How does it all work?
For example, an automobile manufacturer has high monthly sales. But these are the cars that are delivered to the dealer. The question is how well that translates into actual retail sales. The Vahan portal provides numbers based on data compiled by Regional Transportation Offices (RTOs) across the country. But not all RTOs upload data to Vahan at the same time. So there may be a delay of a few days. Another data set provider might compile data when individual RTOs upload it to their own websites first. And if there is a lag there, the algorithms will be trained to extrapolate trends from past data and come up with estimates.
One quick-service restaurant says its new store is in good working order. Satellite imagery can give an idea of how many people frequent this point of sale. And if you have data on each store, you can get a rough idea of the sales.
Similarly, the number of cars entering the parking lot of a shopping mall can give an idea of the number of visitors to this mall.
Construction companies often store building materials outdoors. Satellite imagery can provide material volume information that can indicate the level of construction activity on a particular project.
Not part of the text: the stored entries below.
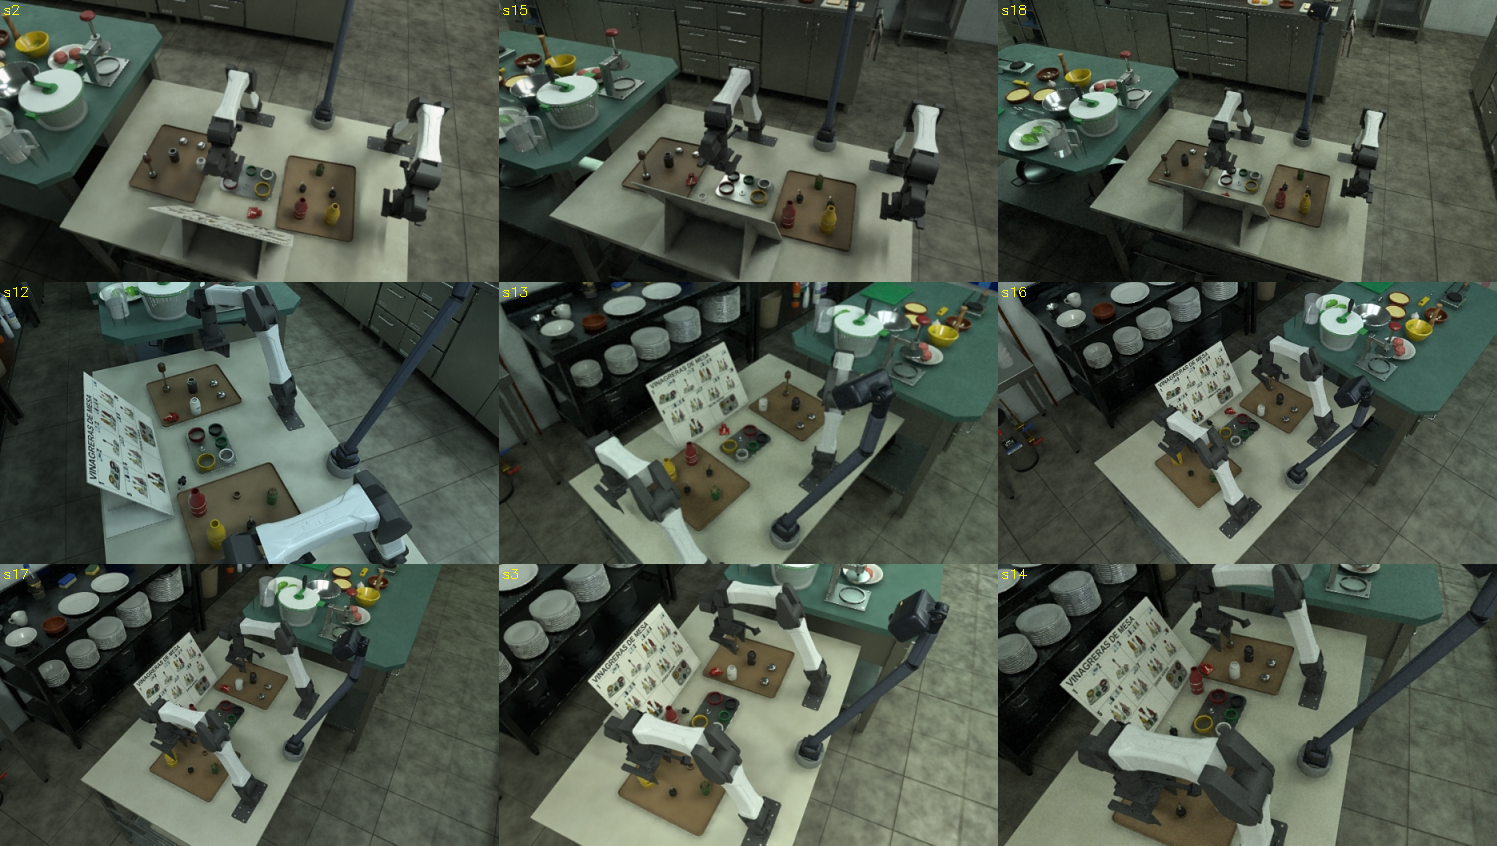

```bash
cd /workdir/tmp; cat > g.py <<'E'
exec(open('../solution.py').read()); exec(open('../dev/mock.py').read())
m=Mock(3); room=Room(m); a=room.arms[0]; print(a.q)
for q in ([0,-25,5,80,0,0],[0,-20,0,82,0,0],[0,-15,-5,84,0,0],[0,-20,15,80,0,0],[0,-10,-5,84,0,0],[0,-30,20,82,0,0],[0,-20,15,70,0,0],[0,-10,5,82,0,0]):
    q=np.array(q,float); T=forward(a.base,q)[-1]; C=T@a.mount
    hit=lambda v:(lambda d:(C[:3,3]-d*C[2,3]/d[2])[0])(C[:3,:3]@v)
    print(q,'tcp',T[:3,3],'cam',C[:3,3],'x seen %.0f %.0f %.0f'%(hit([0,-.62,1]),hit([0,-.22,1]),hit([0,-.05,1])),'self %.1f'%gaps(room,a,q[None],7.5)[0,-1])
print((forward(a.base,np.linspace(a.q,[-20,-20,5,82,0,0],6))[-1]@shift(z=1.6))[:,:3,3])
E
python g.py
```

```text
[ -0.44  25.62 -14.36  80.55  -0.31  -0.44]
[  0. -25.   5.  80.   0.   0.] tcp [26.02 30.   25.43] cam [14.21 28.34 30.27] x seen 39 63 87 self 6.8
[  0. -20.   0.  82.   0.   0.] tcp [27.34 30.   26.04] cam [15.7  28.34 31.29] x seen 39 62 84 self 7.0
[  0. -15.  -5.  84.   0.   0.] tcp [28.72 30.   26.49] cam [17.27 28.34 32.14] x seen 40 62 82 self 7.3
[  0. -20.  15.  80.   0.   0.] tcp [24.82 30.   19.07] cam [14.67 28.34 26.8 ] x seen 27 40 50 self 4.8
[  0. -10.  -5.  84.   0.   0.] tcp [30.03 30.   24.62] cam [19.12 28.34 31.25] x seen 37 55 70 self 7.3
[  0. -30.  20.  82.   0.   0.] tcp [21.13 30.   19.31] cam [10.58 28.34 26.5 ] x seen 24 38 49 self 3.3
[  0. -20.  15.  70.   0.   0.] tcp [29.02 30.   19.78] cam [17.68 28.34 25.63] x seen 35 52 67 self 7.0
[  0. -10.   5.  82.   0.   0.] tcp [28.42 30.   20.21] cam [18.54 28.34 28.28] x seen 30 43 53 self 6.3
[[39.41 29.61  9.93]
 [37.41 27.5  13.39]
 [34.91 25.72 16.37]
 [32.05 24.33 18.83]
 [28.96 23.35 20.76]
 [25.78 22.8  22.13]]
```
In the case of a mining company, a larger external inventory may reflect a higher level of production, while a smaller inventory may indicate a slowdown in mining activity. Similarly, the movement of vehicles in the mine will also provide clues about activity levels.
It is possible to monitor the profitability of the exchanges almost daily using software that will quickly analyze the trading volume and the number of trades in each segment, as these figures are obtained by the exchanges. published daily.
Specialized software can crawl e-commerce sites’ websites, track shopping carts, and see which brands people buy the most.
big picture
Investors using these data sets agree that analyzing a company’s fundamentals is at the heart of any good investment. In other words, based on the number of additional data points an investor may have, fundamental research and understanding the company’s business model are most important.
And yet, alternative tuples can help add an extra layer of profitability in certain cases.
“It can work on two levels,” one wealthy investor using several services told Moneycontrol. “First, it can help you gauge a company’s financial performance to a certain extent. Second, it can help cross-check what management is saying, as there is often a gap between management’s assertion and reality,” the investor said. “If you have a portfolio worth Rs 50 crore or more, then you should spend Rs 10-20 lakh a year if it gives you a good picture of the business situation at all times.”
And yet, the effectiveness of surrogate tuples can be limited.
“Quant funds regularly use such datasets all the time because their very model is based on analysing every possible data that is available. In that sense, HNIs have only got into this game recently,” the investor said.
This investor requested that one of the datasets he uses not be named in the story because not many were aware of it right now, even though the service provider has a website with details of its offerings spanning multiple sectors.
“The upshot of all this is that stocks are reflecting all the information at a much faster pace than before,” the investor said.
Piecing it together
The founder of one of the alternate dataset service providers has said in a presentation to students from his alma mater that the best way to get the most of out of such data was not to use more of the same kind of data, but to use data points from related sectors and then connect the dots.
He cited an example where he was able to capitalise on an opportunity in the tractor segment some years back though the rest of the auto sector was faring poorly. He was able to do that by studying the activity in the agriculture sector, looking at fertiliser demand and the water level in reservoirs.